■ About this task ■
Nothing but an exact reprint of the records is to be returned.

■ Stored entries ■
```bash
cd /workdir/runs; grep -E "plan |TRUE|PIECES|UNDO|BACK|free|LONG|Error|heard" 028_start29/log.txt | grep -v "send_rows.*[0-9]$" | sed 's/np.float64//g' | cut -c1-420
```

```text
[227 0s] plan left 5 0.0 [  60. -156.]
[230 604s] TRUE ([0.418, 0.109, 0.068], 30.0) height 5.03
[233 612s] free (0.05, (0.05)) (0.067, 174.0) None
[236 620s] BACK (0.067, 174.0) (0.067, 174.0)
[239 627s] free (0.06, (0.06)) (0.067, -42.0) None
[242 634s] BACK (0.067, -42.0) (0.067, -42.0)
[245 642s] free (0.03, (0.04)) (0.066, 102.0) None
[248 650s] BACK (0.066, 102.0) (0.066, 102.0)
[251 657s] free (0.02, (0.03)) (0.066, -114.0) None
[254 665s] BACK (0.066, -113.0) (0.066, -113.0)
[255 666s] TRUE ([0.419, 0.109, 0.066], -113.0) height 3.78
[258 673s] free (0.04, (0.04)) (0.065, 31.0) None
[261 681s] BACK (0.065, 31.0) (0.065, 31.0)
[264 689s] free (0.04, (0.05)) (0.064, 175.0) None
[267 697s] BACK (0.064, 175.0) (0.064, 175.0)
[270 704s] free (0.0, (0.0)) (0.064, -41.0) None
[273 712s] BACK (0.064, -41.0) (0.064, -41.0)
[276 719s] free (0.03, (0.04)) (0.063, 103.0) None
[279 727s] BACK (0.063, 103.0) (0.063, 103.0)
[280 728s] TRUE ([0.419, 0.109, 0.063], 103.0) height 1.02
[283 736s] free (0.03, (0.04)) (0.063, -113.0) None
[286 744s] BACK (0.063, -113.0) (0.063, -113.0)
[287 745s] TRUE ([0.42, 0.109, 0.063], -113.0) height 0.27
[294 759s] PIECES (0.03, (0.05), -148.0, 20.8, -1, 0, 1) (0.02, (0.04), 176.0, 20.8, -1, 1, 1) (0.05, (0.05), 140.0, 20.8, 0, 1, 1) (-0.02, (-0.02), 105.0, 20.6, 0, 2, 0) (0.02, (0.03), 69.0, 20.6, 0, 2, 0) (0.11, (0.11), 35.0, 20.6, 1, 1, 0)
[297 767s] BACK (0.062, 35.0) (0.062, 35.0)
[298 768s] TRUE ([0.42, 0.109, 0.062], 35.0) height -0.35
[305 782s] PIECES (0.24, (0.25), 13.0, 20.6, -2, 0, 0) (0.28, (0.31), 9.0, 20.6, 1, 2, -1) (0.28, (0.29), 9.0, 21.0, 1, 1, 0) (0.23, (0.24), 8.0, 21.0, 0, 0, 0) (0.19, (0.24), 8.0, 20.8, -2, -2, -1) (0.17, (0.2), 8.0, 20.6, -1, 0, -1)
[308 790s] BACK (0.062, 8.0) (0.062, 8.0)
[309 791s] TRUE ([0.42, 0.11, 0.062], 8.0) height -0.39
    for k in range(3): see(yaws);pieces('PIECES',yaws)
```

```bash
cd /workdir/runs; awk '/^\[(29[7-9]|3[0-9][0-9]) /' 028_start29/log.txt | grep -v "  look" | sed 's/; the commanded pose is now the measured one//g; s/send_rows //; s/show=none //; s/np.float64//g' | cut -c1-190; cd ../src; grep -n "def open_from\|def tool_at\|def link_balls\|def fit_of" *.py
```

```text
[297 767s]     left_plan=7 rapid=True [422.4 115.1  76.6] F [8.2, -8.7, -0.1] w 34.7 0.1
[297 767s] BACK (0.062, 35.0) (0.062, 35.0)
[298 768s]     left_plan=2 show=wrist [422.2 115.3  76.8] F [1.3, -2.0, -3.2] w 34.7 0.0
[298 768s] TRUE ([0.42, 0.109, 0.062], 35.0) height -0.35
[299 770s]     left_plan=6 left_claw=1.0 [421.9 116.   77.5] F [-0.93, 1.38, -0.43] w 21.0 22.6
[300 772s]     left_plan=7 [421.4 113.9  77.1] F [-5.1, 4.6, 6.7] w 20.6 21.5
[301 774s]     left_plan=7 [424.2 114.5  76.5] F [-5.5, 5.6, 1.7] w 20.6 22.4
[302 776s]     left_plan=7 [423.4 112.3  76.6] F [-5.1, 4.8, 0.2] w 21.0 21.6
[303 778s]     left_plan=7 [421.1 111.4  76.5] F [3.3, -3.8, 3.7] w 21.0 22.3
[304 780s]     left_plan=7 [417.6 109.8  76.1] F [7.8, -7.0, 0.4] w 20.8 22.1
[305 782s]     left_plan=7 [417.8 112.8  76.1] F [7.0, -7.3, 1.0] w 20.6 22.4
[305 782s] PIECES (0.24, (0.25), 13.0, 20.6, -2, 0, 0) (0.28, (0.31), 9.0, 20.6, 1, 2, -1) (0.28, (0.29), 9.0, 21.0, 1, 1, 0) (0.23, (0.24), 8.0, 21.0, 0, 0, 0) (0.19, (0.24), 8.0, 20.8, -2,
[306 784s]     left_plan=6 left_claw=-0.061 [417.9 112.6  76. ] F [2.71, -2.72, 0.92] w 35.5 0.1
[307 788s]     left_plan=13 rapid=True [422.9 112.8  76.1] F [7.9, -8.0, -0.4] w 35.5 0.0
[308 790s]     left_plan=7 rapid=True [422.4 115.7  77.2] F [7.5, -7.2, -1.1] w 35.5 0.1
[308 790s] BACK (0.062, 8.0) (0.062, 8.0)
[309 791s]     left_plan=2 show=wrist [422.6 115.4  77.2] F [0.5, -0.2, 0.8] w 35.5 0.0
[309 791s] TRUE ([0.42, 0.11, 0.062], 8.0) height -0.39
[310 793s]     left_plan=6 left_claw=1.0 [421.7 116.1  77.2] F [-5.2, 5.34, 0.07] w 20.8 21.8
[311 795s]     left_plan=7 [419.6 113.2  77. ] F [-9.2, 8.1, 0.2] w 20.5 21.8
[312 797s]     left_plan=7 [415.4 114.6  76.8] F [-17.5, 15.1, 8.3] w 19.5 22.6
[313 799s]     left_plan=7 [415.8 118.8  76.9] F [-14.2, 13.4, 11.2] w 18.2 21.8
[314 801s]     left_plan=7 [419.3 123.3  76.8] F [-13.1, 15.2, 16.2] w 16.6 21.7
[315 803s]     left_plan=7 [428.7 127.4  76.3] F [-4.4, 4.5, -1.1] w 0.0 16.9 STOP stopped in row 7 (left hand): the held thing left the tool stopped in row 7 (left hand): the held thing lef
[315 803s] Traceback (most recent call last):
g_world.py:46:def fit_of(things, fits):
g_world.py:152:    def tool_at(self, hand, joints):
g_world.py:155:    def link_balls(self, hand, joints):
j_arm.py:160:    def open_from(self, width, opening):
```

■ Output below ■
```bash
cd /workdir/runs; grep -E "plan |TRUE|PIECES|UNDO|BACK|free|LONG|Error|heard" 028_start29/log.txt | grep -v "send_rows.*[0-9]$" | sed 's/np.float64//g' | cut -c1-420
```

```text
[227 0s] plan left 5 0.0 [  60. -156.]
[230 604s] TRUE ([0.418, 0.109, 0.068], 30.0) height 5.03
[233 612s] free (0.05, (0.05)) (0.067, 174.0) None
[236 620s] BACK (0.067, 174.0) (0.067, 174.0)
[239 627s] free (0.06, (0.06)) (0.067, -42.0) None
[242 634s] BACK (0.067, -42.0) (0.067, -42.0)
[245 642s] free (0.03, (0.04)) (0.066, 102.0) None
[248 650s] BACK (0.066, 102.0) (0.066, 102.0)
[251 657s] free (0.02, (0.03)) (0.066, -114.0) None
[254 665s] BACK (0.066, -113.0) (0.066, -113.0)
[255 666s] TRUE ([0.419, 0.109, 0.066], -113.0) height 3.78
[258 673s] free (0.04, (0.04)) (0.065, 31.0) None
[261 681s] BACK (0.065, 31.0) (0.065, 31.0)
[264 689s] free (0.04, (0.05)) (0.064, 175.0) None
[267 697s] BACK (0.064, 175.0) (0.064, 175.0)
[270 704s] free (0.0, (0.0)) (0.064, -41.0) None
[273 712s] BACK (0.064, -41.0) (0.064, -41.0)
[276 719s] free (0.03, (0.04)) (0.063, 103.0) None
[279 727s] BACK (0.063, 103.0) (0.063, 103.0)
[280 728s] TRUE ([0.419, 0.109, 0.063], 103.0) height 1.02
[283 736s] free (0.03, (0.04)) (0.063, -113.0) None
[286 744s] BACK (0.063, -113.0) (0.063, -113.0)
[287 745s] TRUE ([0.42, 0.109, 0.063], -113.0) height 0.27
[294 759s] PIECES (0.03, (0.05), -148.0, 20.8, -1, 0, 1) (0.02, (0.04), 176.0, 20.8, -1, 1, 1) (0.05, (0.05), 140.0, 20.8, 0, 1, 1) (-0.02, (-0.02), 105.0, 20.6, 0, 2, 0) (0.02, (0.03), 69.0, 20.6, 0, 2, 0) (0.11, (0.11), 35.0, 20.6, 1, 1, 0)
[297 767s] BACK (0.062, 35.0) (0.062, 35.0)
[298 768s] TRUE ([0.42, 0.109, 0.062], 35.0) height -0.35
[305 782s] PIECES (0.24, (0.25), 13.0, 20.6, -2, 0, 0) (0.28, (0.31), 9.0, 20.6, 1, 2, -1) (0.28, (0.29), 9.0, 21.0, 1, 1, 0) (0.23, (0.24), 8.0, 21.0, 0, 0, 0) (0.19, (0.24), 8.0, 20.8, -2, -2, -1) (0.17, (0.2), 8.0, 20.6, -1, 0, -1)
[308 790s] BACK (0.062, 8.0) (0.062, 8.0)
[309 791s] TRUE ([0.42, 0.11, 0.062], 8.0) height -0.39
    for k in range(3): see(yaws);pieces('PIECES',yaws)
```

```bash
cd /workdir/runs; awk '/^\[(29[7-9]|3[0-9][0-9]) /' 028_start29/log.txt | grep -v "  look" | sed 's/; the commanded pose is now the measured one//g; s/send_rows //; s/show=none //; s/np.float64//g' | cut -c1-190; cd ../src; grep -n "def open_from\|def tool_at\|def link_balls\|def fit_of" *.py
```

```text
[297 767s]     left_plan=7 rapid=True [422.4 115.1  76.6] F [8.2, -8.7, -0.1] w 34.7 0.1
[297 767s] BACK (0.062, 35.0) (0.062, 35.0)
[298 768s]     left_plan=2 show=wrist [422.2 115.3  76.8] F [1.3, -2.0, -3.2] w 34.7 0.0
[298 768s] TRUE ([0.42, 0.109, 0.062], 35.0) height -0.35
[299 770s]     left_plan=6 left_claw=1.0 [421.9 116.   77.5] F [-0.93, 1.38, -0.43] w 21.0 22.6
[300 772s]     left_plan=7 [421.4 113.9  77.1] F [-5.1, 4.6, 6.7] w 20.6 21.5
[301 774s]     left_plan=7 [424.2 114.5  76.5] F [-5.5, 5.6, 1.7] w 20.6 22.4
[302 776s]     left_plan=7 [423.4 112.3  76.6] F [-5.1, 4.8, 0.2] w 21.0 21.6
[303 778s]     left_plan=7 [421.1 111.4  76.5] F [3.3, -3.8, 3.7] w 21.0 22.3
[304 780s]     left_plan=7 [417.6 109.8  76.1] F [7.8, -7.0, 0.4] w 20.8 22.1
[305 782s]     left_plan=7 [417.8 112.8  76.1] F [7.0, -7.3, 1.0] w 20.6 22.4
[305 782s] PIECES (0.24, (0.25), 13.0, 20.6, -2, 0, 0) (0.28, (0.31), 9.0, 20.6, 1, 2, -1) (0.28, (0.29), 9.0, 21.0, 1, 1, 0) (0.23, (0.24), 8.0, 21.0, 0, 0, 0) (0.19, (0.24), 8.0, 20.8, -2,
[306 784s]     left_plan=6 left_claw=-0.061 [417.9 112.6  76. ] F [2.71, -2.72, 0.92] w 35.5 0.1
[307 788s]     left_plan=13 rapid=True [422.9 112.8  76.1] F [7.9, -8.0, -0.4] w 35.5 0.0
[308 790s]     left_plan=7 rapid=True [422.4 115.7  77.2] F [7.5, -7.2, -1.1] w 35.5 0.1
[308 790s] BACK (0.062, 8.0) (0.062, 8.0)
[309 791s]     left_plan=2 show=wrist [422.6 115.4  77.2] F [0.5, -0.2, 0.8] w 35.5 0.0
[309 791s] TRUE ([0.42, 0.11, 0.062], 8.0) height -0.39
[310 793s]     left_plan=6 left_claw=1.0 [421.7 116.1  77.2] F [-5.2, 5.34, 0.07] w 20.8 21.8
[311 795s]     left_plan=7 [419.6 113.2  77. ] F [-9.2, 8.1, 0.2] w 20.5 21.8
[312 797s]     left_plan=7 [415.4 114.6  76.8] F [-17.5, 15.1, 8.3] w 19.5 22.6
[313 799s]     left_plan=7 [415.8 118.8  76.9] F [-14.2, 13.4, 11.2] w 18.2 21.8
[314 801s]     left_plan=7 [419.3 123.3  76.8] F [-13.1, 15.2, 16.2] w 16.6 21.7
[315 803s]     left_plan=7 [428.7 127.4  76.3] F [-4.4, 4.5, -1.1] w 0.0 16.9 STOP stopped in row 7 (left hand): the held thing left the tool stopped in row 7 (left hand): the held thing lef
[315 803s] Traceback (most recent call last):
g_world.py:46:def fit_of(things, fits):
g_world.py:152:    def tool_at(self, hand, joints):
g_world.py:155:    def link_balls(self, hand, joints):
j_arm.py:160:    def open_from(self, width, opening):
```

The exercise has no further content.